Yes, the cash value of a life insurance policy could be used as collateral for a loan. This can be a valuable option for policyholders who need access to funds while still maintaining their life insurance coverage.
It's important to note that the loan amount, along with any accrued interest, may need to be repaid to avoid potentially reducing the death benefit or canceling the policy. If the loan is not repaid, it may impact the long-term financial protection provided by the life insurance policy.
The cash value of a life insurance policy can play a significant role in estate planning and wealth transfer strategies. Estate planning involves organizing your assets and making decisions about how they’re distributed after you pass away. The cash value of a life insurance policy could contribute to your overall estate and potentially increase the total value of assets available for transfer. Including the cash value in your estate planning may help provide an additional financial resource for your beneficiaries.
There may be limitations on how the cash value can be invested within a life insurance policy and the specific investment choices available may depend on the insurance company and the type of policy you have. These restrictions are designed to manage risk and help maintain the stability of the policy's cash value. For example, there may be limits on the percentage of the cash value that can be used for certain types of investments or restrictions on investing in high-risk assets.
Additionally, insurance companies may have their own selection of pre-approved investment options. These pre-approved options may be subject to periodic review and change by the insurance company.
When a policyholder passes away, the fate of the cash value within a life insurance policy depends on the type of policy and its terms and conditions.
In many cases, the cash value is a part of permanent life insurance policies, such as whole life or universal life insurance. If the policyholder passes away, the death benefit is typically paid out to the named beneficiaries. But the cash value itself doesn’t typically transfer to the beneficiaries and is instead typically retained by the insurance company.

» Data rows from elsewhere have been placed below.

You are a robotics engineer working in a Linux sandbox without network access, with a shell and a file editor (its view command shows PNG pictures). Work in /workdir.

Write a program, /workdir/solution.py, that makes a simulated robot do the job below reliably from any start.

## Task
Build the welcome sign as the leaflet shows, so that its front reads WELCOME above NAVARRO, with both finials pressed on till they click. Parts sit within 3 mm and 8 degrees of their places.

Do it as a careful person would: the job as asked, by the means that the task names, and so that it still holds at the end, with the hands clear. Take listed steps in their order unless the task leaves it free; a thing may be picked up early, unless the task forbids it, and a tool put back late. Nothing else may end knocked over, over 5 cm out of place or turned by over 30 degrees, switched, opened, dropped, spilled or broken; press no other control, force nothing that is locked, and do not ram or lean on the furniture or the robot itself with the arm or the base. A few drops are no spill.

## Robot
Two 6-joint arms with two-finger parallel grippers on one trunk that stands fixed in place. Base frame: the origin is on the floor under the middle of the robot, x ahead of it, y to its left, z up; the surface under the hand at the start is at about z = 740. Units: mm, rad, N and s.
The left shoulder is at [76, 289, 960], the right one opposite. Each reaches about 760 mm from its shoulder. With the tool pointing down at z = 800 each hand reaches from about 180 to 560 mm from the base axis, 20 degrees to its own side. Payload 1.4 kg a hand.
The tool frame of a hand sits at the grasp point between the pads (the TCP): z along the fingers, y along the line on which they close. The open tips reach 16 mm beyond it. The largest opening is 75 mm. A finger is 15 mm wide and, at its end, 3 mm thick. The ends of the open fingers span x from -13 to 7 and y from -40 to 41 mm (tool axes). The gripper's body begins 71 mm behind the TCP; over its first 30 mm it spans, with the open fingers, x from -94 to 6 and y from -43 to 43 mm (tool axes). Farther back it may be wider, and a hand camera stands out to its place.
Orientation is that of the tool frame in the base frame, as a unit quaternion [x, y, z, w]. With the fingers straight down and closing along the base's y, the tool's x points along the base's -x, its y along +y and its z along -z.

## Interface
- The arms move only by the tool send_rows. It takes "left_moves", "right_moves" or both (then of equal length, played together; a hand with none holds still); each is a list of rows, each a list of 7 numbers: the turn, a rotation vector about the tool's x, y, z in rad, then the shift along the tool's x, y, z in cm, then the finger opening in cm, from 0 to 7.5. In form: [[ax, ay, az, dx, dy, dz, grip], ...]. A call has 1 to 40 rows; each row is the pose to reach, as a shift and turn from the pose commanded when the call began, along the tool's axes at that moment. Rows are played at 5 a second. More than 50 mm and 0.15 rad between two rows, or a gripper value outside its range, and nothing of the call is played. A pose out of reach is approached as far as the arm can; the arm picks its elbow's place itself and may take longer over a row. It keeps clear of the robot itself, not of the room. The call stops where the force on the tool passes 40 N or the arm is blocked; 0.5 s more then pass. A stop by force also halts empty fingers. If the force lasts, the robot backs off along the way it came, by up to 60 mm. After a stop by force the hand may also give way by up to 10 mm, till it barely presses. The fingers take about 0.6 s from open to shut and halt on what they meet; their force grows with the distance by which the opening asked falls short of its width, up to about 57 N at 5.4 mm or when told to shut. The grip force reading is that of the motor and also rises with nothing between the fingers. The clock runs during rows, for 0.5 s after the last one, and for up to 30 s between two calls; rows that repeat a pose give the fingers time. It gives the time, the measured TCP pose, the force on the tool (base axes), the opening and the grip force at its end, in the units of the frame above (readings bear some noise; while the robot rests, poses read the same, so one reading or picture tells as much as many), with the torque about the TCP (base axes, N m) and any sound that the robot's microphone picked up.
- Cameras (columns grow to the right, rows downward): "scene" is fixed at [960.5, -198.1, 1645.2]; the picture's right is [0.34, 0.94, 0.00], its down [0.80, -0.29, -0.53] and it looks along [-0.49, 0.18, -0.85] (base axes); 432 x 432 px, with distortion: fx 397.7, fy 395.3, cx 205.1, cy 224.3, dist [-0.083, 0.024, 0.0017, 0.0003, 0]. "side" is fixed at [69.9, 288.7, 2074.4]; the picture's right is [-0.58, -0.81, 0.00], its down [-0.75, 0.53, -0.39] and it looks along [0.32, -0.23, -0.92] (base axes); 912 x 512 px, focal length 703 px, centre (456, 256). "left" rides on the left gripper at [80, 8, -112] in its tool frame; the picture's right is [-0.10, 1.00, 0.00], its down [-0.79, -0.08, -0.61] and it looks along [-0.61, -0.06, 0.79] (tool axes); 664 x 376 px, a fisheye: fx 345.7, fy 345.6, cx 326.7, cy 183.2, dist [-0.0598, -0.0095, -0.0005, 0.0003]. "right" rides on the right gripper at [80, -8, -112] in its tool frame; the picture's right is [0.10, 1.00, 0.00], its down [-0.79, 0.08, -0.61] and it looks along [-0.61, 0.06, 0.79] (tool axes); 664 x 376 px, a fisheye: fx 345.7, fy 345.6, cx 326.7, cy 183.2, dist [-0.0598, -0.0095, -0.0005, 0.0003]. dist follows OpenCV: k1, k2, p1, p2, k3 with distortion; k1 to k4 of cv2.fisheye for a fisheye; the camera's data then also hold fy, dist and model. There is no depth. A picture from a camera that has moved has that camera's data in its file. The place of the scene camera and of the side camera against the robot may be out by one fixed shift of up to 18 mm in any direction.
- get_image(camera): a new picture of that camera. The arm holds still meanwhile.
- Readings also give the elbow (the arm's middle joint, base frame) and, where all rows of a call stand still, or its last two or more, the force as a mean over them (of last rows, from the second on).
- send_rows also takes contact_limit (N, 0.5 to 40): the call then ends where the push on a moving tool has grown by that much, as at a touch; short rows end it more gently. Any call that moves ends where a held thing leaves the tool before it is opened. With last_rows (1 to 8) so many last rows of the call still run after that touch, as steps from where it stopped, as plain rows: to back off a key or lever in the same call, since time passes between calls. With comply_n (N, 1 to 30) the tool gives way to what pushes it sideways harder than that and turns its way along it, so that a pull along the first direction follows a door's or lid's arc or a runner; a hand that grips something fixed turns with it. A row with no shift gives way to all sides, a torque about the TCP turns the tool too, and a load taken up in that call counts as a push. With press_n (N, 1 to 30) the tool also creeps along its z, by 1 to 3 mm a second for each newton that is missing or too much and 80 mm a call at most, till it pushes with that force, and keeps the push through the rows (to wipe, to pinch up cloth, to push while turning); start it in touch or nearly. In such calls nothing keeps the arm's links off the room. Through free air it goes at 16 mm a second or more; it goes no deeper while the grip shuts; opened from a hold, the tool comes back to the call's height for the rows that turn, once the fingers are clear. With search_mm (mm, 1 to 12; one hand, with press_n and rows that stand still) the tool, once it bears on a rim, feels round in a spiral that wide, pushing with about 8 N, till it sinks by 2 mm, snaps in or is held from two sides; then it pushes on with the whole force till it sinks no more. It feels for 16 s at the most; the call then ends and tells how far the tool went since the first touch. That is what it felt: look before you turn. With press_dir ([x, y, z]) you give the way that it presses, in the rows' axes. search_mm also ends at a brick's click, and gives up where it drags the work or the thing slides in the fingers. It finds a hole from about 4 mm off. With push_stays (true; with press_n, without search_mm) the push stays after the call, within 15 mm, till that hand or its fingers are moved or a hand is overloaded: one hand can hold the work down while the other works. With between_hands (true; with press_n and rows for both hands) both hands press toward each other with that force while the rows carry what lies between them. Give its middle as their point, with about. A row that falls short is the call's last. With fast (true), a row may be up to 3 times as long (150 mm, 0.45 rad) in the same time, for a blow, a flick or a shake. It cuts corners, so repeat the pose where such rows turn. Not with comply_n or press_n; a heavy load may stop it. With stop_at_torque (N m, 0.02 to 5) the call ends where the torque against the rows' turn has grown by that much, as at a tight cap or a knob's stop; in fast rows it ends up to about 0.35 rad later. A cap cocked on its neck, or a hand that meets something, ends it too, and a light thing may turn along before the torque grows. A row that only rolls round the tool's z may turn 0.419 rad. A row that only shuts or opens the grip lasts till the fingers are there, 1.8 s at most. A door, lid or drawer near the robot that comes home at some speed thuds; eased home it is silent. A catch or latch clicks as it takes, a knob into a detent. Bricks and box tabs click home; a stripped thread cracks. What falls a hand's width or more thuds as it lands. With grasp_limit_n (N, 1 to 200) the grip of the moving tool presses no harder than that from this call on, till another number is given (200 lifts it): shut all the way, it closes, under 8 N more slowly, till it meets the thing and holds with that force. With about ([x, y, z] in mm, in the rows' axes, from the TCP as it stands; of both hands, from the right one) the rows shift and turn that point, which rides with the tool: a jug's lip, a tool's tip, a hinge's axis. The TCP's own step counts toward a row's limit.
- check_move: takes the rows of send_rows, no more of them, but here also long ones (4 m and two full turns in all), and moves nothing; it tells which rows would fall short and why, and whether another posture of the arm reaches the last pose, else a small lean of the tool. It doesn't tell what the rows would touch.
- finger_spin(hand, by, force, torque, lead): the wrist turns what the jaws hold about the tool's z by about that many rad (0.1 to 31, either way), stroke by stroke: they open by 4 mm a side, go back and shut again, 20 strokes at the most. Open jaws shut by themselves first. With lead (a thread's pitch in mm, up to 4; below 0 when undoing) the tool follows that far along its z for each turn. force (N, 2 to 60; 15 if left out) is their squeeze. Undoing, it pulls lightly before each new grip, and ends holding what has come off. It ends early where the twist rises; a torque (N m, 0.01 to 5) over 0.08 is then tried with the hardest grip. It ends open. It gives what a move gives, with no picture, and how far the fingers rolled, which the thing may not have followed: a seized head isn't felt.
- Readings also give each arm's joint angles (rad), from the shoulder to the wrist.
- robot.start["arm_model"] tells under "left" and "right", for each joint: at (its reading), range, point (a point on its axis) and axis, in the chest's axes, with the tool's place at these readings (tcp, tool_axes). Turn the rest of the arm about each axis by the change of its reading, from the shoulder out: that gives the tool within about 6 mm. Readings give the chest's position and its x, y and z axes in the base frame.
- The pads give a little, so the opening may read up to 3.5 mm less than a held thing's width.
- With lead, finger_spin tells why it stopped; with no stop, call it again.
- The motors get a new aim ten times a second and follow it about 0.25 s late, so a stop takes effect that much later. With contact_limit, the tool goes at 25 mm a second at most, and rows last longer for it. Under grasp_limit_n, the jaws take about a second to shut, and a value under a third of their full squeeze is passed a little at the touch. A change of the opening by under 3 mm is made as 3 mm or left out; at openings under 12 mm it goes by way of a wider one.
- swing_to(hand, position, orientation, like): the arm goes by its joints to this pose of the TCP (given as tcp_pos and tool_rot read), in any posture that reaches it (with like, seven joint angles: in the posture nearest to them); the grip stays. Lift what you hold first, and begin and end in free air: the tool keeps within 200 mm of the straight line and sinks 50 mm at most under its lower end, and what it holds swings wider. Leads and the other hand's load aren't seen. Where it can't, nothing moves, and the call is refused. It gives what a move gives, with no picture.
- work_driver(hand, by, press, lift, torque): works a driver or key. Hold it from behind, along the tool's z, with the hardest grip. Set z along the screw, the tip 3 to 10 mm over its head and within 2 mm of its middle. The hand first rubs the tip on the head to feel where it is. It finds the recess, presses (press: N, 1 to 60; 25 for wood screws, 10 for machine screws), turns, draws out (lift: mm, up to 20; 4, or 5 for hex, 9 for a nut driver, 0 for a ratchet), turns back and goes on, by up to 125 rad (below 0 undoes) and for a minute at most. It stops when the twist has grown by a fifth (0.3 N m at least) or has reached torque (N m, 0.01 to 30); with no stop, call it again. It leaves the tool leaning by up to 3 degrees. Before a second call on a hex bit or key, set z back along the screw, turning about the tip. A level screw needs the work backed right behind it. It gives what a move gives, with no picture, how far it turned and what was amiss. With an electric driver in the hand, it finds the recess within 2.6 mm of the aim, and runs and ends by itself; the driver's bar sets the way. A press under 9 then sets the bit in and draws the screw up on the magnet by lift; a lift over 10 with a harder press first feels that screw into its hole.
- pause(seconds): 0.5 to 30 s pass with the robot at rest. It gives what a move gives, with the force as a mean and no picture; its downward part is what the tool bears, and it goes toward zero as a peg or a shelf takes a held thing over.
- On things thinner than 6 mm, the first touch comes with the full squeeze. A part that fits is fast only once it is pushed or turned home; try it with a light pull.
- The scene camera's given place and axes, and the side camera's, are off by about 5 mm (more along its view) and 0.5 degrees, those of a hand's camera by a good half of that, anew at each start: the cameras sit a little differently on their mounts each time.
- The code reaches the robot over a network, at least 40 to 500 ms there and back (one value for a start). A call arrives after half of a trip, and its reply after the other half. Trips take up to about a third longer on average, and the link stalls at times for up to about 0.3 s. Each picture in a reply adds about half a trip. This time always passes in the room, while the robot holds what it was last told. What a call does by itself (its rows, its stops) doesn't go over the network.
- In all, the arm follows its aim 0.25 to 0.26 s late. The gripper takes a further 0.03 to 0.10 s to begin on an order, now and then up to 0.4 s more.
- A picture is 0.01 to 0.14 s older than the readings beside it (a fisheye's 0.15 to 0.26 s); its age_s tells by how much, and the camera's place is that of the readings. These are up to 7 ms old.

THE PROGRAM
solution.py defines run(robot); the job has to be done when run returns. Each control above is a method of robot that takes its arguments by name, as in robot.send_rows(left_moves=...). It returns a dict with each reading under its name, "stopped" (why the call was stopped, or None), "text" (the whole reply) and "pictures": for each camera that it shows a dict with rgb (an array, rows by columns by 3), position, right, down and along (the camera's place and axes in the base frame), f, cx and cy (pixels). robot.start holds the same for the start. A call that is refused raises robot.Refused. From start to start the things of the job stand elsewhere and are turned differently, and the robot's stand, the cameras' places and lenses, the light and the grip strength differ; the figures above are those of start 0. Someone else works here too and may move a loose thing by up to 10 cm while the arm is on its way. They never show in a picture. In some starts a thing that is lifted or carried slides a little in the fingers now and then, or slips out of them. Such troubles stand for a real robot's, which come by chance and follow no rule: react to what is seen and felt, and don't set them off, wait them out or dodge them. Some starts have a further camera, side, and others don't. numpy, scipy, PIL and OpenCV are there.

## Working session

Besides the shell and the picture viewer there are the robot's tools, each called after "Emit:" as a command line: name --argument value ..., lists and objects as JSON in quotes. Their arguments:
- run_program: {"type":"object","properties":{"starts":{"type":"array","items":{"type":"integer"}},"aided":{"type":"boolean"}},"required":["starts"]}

The cash value component of a life insurance policy may have an impact on the death benefit paid to beneficiaries.
In permanent life insurance policies, a portion of the premiums paid goes towards building cash value over time. As the cash value grows, it may increase the overall death benefit of the policy. This means that when the policyholder passes away, the beneficiaries may receive a higher payout, combining both the original death benefit and the cash value, as long as the policyowner had selected that option while the policy was still in force (active). But note that the cash value itself is typically not paid out to the beneficiaries and is retained by the insurance company. Understanding the relationship between the cash value and the death benefit is crucial for policyholders and their beneficiaries to make informed decisions about their life insurance coverage.
Cash value life insurance policies may have potential tax advantages for policyholders. First, the growth of cash value within the policy is generally tax-deferred, meaning it grows without being subject to annual income taxes.
This allows the cash value to grow at a faster rate over time. Plus, policyholders may make tax-free withdrawals from the cash value up to the amount of premiums paid. These withdrawals are considered a return of basis and are not subject to income tax.
Secondly, the death benefit paid out to beneficiaries is typically income tax-free. It's important, however, to consult with a tax advisor to fully understand the specific tax implications and benefits of cash value life insurance policies based on individual circumstances.
Lastly, contribution limits are typically designed for the type of life insurance you get – meaning that those with higher incomes are not as limited as they may be with some savings plans.